Dennis Peddle's life was on a downward spiral — fuelled by mental illness, alcohol addiction and financial stress — when he torched a house he was renovating in the fall of 2015, a judge heard Wednesday.
He carefully organized and carried out his detailed plans in the early morning hours of Nov. 5, 2015, setting fire to the unoccupied home at 168 Church St.
He purchased three cans of gasoline outside the city, dressed in clothes he bought at Value Village, wore gloves, covered his face and had coverings over his shoes so he wouldn't leave any footprints, parked his vehicle on another street and snuck into the house.
Peddle poured out a can of gas on each floor of the house, and with a barbecue lighter ignited fires that engulfed the home he had owned for a year and was renovating to sell for a profit.
He took the clothing he was wearing to the landfill site and disposed of it, prosecutor Dana Peterson told the court.
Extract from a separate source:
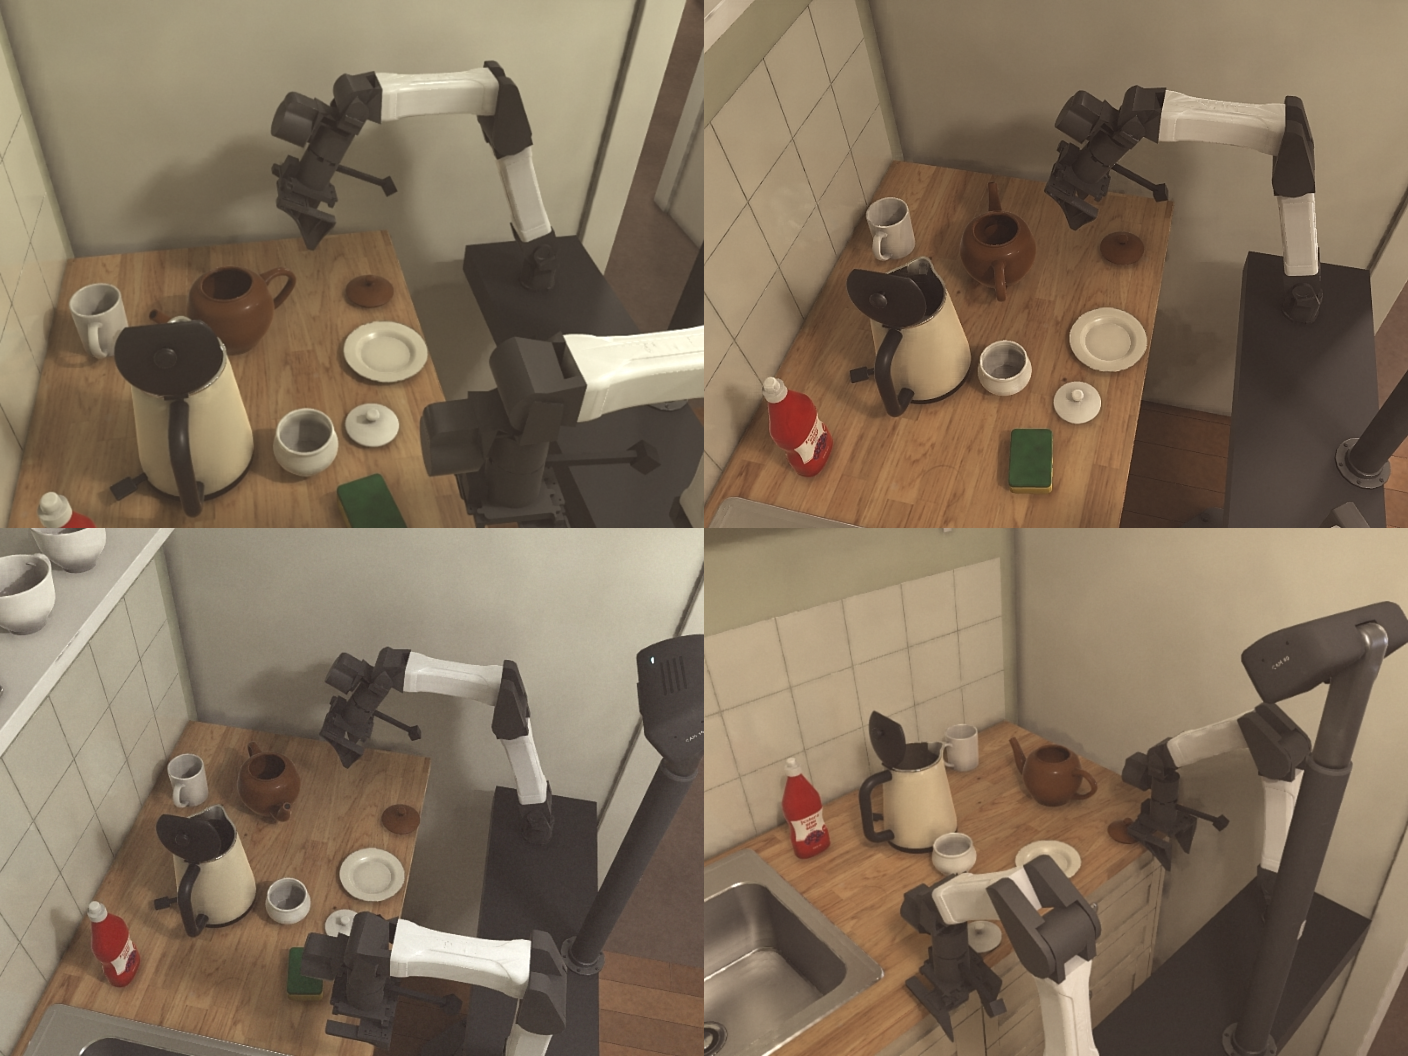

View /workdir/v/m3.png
But when he was interviewed by police, because he was the property owner, not a suspect, he became emotional and confessed to setting the fire.
Peddle, 35, pleaded guilty to arson, causing damage by fire that threatened a nearby home, its resident and the firefighters who responded to the blaze.
It took firefighters several hours to extinguish the fire.
When he spoke to police, the distraught man told an officer he meant to be in the fire, to end his life, Peterson said.
Peddle, who was very co-operative with police, acknowledged that he was suffering from a mental illness that wasn't being treated, and he was going into significant debt because of the renovations, the assistant Crown attorney said.
Strangely, there was no insurance money to be paid out and "no financial benefits flowed to him," she told the court.
"At the end of the day his plan was doomed to fail on many levels."
The Crown and defence lawyer Mark Palombi jointly recommended that Peddle receive a 90-day intermittent sentence, which he would serve on weekends, and three years probation.
In cases of arson, deterrence and denunciation are paramount in sentencing, but mental health is also an important consideration, Peterson said.
The aggravating factors — the premeditation and scope of the fire — "are serious and can't be understated," she said, noting that while depressed Peddle had "very intelligently planned this arson."
A presentence report indicates Peddle has an onerous treatment plan and is considered a low risk to re-offend, Peterson said, citing his lack of a prior criminal record and guilty plea as mitigating factors.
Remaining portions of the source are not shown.